Increasing marine trophic web knowledge through DNA analyses of fish stomach contents: a step towards an Ecosystem Based Approach to fisheries research

Abstract

AbstractMultispecies and ecosystem models, which are key for the implementation of ecosystem-based approaches to fisheries management, require extensive data on the trophic interactions between marine organisms, including changes over time. DNA metabarcoding (the simultaneous identification of all taxa in a sample by sequencing a short DNA region) could be used for speeding up large-scaled stomach content data collection. Yet, for DNA metabarcoding to be routinely implemented, technical challenges should be addressed, such as the potentially complicated sampling logistics, the detection of a high proportion of predator DNA, and the inability to provide reliable abundance estimations.
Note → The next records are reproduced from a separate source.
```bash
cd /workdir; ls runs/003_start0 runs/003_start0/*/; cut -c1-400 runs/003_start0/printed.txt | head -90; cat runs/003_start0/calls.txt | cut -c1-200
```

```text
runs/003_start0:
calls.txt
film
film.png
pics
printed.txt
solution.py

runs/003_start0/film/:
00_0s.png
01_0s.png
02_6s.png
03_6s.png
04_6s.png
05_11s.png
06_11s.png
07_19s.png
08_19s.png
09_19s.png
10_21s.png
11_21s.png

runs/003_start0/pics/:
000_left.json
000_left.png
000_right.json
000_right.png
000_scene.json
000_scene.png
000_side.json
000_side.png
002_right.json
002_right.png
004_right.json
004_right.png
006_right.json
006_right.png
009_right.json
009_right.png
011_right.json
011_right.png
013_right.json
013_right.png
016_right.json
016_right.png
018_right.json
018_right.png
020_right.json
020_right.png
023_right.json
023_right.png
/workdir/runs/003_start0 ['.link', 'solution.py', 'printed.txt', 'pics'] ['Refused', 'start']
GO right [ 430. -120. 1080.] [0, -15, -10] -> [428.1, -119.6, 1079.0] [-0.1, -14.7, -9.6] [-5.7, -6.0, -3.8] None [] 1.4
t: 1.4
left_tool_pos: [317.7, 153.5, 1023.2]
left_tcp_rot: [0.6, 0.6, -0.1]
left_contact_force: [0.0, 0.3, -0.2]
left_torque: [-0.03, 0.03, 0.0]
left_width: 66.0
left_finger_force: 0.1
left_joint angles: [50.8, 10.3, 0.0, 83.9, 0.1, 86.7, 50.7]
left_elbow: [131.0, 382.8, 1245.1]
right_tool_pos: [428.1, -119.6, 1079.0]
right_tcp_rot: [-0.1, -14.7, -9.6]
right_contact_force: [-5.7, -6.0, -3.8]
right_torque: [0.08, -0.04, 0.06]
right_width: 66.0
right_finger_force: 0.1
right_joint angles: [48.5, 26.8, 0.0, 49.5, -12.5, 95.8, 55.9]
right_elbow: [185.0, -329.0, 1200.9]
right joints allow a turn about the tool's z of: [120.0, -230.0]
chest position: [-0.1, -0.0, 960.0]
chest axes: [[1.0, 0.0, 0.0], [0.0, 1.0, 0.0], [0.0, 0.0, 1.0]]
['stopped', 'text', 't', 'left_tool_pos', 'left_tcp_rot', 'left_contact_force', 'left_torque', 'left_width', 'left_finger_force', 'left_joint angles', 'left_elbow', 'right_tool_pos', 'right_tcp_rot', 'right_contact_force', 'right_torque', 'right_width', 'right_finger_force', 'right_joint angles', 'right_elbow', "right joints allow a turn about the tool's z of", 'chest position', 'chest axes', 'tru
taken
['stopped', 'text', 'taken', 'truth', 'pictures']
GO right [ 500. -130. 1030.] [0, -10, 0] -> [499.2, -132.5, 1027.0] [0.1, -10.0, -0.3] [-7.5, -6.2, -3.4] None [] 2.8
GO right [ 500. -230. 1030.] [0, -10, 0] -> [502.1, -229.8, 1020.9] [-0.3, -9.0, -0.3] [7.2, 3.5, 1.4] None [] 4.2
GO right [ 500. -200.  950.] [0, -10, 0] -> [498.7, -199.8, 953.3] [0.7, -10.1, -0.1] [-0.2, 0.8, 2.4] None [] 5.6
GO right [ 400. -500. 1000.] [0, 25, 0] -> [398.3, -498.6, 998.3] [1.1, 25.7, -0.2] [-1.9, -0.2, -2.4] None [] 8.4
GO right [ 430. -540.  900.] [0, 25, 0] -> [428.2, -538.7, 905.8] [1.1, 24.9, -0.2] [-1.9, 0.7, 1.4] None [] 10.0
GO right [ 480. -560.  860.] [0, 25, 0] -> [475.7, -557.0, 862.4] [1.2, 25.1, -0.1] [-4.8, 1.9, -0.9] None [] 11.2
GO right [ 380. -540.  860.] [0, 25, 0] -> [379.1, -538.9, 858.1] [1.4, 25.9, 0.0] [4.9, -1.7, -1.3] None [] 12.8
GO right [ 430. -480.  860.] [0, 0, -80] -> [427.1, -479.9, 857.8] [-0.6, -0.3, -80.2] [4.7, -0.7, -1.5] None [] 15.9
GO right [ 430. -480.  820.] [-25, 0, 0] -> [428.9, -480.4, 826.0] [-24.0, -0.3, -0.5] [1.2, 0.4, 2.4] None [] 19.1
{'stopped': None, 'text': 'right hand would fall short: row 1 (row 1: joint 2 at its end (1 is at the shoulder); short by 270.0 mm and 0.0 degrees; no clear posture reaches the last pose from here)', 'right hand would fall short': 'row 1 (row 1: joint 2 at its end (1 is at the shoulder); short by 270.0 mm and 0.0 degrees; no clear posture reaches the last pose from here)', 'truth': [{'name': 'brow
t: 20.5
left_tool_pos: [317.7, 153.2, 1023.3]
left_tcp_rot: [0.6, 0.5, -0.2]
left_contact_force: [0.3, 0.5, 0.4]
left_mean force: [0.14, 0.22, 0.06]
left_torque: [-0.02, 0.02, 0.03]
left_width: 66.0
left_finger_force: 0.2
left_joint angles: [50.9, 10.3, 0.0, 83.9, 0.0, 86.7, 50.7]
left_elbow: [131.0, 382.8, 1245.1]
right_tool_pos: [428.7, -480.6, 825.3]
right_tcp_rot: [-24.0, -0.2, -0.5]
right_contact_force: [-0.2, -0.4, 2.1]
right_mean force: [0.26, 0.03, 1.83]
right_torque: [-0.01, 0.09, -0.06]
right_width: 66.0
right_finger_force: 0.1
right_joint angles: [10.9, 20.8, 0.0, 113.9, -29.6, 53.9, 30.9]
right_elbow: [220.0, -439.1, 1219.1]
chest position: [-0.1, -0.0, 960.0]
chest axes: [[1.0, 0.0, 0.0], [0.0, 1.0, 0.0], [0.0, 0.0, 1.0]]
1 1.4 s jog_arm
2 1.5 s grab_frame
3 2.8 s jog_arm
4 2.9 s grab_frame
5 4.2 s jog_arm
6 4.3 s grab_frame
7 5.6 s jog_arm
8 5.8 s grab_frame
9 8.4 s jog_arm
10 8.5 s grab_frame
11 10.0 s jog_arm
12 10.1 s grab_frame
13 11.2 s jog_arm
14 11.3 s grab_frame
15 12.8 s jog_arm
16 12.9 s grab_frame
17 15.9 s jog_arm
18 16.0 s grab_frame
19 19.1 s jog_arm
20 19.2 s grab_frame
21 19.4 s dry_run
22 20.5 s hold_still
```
Here, we present a DNA metabarcoding assay developed to examine the diet of five commercially important fish, which is feasible to be incorporated into routinary samplings. The method is devised to speed up the analysis process by avoiding the stomach dissection and content extraction steps, while preventing the amplification of predator DNA by using blocking primers. Tested in mock samples and in real stomachs, the method has proven effective and shows great effectiveness discerning diet variations due to predator ecology or prey availability. Additionally, by applying our protocol to mackerel stomachs previously analysed by visual inspection, we showcase how DNA metabarcoding could complement visually based data by detecting overlooked prey by the visual approach. We finally discuss how DNA metabarcoding-based data can contribute to trophic data collection. Our work reinforces the potential of DNA metabarcoding for the study and monitoring of fish trophic interactions and provides a basis for its incorporation into routine monitoring programs, which will be critical for the implementation of ecosystem-based approaches to fisheries management.